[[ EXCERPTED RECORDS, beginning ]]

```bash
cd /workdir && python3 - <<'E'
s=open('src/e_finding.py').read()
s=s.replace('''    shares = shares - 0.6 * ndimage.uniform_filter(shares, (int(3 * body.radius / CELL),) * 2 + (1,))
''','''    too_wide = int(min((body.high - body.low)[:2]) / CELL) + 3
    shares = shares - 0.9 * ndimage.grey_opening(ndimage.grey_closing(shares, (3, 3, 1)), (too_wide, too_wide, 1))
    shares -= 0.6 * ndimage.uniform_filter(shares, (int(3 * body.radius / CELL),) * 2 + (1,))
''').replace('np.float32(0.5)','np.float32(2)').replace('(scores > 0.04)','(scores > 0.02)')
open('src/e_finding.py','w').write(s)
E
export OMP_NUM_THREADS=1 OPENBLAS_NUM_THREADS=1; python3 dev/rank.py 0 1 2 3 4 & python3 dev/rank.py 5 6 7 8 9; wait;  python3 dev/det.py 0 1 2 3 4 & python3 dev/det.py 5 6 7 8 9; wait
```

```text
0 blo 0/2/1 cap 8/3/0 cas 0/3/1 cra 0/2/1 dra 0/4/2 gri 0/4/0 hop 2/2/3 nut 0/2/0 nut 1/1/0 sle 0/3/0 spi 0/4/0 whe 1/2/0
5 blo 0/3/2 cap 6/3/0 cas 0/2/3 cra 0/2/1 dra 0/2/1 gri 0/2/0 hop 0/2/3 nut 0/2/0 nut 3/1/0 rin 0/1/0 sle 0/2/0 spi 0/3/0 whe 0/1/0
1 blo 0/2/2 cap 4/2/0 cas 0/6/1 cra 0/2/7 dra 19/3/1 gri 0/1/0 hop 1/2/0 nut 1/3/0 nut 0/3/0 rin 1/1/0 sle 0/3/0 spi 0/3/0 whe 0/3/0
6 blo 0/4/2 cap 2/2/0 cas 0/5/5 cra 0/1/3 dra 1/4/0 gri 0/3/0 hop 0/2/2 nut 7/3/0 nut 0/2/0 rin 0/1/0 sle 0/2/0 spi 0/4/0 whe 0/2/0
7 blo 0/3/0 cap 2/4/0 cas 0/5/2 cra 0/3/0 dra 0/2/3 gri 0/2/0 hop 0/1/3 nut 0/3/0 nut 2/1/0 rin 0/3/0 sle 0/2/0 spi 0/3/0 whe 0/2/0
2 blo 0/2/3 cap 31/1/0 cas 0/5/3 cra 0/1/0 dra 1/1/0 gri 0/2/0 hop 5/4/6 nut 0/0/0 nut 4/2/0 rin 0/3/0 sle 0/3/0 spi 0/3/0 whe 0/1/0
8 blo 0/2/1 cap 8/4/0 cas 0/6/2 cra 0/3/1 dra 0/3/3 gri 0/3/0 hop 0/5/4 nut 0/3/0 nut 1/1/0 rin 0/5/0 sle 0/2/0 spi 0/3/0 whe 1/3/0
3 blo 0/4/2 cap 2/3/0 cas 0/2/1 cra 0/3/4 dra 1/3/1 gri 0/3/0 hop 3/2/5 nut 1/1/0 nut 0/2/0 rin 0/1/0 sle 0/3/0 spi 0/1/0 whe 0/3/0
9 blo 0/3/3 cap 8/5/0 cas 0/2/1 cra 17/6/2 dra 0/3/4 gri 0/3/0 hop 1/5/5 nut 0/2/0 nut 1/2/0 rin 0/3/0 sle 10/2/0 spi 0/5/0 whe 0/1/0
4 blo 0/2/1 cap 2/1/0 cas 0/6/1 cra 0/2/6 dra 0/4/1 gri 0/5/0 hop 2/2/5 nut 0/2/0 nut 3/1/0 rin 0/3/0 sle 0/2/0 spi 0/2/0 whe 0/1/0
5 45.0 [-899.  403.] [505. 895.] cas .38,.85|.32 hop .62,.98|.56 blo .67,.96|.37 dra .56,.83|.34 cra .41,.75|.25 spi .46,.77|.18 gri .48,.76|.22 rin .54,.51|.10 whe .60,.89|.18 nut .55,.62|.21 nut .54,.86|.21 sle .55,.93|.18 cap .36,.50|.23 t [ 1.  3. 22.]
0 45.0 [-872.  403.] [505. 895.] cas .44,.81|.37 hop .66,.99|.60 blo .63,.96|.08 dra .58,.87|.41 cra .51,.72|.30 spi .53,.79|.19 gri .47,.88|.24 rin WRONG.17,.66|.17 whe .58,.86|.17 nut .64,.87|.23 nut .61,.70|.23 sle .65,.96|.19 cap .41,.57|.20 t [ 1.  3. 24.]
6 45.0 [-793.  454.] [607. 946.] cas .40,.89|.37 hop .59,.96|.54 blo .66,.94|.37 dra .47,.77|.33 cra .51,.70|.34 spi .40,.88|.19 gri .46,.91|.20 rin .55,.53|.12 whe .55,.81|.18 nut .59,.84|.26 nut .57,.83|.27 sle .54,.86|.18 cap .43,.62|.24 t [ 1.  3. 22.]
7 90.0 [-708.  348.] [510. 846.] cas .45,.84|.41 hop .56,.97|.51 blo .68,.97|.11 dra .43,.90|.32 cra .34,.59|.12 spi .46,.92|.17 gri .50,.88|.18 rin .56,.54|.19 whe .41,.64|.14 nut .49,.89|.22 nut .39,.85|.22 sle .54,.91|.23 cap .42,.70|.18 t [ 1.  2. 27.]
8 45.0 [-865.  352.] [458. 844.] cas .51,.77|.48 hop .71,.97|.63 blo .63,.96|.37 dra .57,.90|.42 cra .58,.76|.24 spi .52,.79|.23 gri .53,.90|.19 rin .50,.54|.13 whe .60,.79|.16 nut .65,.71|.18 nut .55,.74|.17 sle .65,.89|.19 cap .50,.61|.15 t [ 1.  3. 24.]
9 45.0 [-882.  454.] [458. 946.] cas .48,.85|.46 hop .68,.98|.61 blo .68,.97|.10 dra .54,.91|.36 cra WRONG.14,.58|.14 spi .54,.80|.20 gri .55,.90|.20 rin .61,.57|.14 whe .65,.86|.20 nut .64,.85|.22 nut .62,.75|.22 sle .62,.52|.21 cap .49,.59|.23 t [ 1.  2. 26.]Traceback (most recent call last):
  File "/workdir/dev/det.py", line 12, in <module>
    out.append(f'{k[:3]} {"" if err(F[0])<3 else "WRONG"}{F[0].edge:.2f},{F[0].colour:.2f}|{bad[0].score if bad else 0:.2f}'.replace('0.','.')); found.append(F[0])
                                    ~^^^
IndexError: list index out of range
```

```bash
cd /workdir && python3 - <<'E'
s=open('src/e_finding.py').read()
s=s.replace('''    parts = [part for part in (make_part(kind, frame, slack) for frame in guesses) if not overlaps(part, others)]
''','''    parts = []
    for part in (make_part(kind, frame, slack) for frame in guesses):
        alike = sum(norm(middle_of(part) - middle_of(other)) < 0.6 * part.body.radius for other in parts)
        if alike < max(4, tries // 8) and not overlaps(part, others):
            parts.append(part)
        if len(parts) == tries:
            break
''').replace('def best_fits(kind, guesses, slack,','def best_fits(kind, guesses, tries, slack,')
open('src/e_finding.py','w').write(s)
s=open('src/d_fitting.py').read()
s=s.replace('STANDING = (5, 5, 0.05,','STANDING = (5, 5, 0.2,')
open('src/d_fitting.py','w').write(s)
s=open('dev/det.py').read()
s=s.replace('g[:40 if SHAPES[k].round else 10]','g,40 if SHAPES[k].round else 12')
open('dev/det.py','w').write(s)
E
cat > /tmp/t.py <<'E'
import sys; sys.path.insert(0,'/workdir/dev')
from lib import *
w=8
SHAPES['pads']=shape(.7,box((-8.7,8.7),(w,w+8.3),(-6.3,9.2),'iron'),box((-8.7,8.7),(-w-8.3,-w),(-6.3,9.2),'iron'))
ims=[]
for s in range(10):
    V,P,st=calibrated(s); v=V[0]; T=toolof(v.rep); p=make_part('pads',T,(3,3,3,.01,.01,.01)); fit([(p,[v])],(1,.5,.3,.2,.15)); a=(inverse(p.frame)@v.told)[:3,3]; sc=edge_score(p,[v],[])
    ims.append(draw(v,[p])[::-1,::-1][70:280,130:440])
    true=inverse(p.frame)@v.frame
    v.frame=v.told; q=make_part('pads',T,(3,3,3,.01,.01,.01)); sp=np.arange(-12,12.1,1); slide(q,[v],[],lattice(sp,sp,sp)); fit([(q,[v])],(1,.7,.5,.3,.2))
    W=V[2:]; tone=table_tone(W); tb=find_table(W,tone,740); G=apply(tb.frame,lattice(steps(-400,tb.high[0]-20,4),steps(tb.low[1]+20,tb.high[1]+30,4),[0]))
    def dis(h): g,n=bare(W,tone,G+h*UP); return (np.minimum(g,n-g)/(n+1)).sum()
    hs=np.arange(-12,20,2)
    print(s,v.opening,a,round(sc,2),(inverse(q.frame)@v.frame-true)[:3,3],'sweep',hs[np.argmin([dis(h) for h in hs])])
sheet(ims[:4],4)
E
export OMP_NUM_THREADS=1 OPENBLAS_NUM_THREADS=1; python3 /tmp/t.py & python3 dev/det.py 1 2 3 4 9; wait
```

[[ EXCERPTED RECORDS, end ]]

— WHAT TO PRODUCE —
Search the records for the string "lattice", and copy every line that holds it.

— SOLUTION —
    v.frame=v.told; q=make_part('pads',T,(3,3,3,.01,.01,.01)); sp=np.arange(-12,12.1,1); slide(q,[v],[],lattice(sp,sp,sp)); fit([(q,[v])],(1,.7,.5,.3,.2))
    W=V[2:]; tone=table_tone(W); tb=find_table(W,tone,740); G=apply(tb.frame,lattice(steps(-400,tb.high[0]-20,4),steps(tb.low[1]+20,tb.high[1]+30,4),[0]))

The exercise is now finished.